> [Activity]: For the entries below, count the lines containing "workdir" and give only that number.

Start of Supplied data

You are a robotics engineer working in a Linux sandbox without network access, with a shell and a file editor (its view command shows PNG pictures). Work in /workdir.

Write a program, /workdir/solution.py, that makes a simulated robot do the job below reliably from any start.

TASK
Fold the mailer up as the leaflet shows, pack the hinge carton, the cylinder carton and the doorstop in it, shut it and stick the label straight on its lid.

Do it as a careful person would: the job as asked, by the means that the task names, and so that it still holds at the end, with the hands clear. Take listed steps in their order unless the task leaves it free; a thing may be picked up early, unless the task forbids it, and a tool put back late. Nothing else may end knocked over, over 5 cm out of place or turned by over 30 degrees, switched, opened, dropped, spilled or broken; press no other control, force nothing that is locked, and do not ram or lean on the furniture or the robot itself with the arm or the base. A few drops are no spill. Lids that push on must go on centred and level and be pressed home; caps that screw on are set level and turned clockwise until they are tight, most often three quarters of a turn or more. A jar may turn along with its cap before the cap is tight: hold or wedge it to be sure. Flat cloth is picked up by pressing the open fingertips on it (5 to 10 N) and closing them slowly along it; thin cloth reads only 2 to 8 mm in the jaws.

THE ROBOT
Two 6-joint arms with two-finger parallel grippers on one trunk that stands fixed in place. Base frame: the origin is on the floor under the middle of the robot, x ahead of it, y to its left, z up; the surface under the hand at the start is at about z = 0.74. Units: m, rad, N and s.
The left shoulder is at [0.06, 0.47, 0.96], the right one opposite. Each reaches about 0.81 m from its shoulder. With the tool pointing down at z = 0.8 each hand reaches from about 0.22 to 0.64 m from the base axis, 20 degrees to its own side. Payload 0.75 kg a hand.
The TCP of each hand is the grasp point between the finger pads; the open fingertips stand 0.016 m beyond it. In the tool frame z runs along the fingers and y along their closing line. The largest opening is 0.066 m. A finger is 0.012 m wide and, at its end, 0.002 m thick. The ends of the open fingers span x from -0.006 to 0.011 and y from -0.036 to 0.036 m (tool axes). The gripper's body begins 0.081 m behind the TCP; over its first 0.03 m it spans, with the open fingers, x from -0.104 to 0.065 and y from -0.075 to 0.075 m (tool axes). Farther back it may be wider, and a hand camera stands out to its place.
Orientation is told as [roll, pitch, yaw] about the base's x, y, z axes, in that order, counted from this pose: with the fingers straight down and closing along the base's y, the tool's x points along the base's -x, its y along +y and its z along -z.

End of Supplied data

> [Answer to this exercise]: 2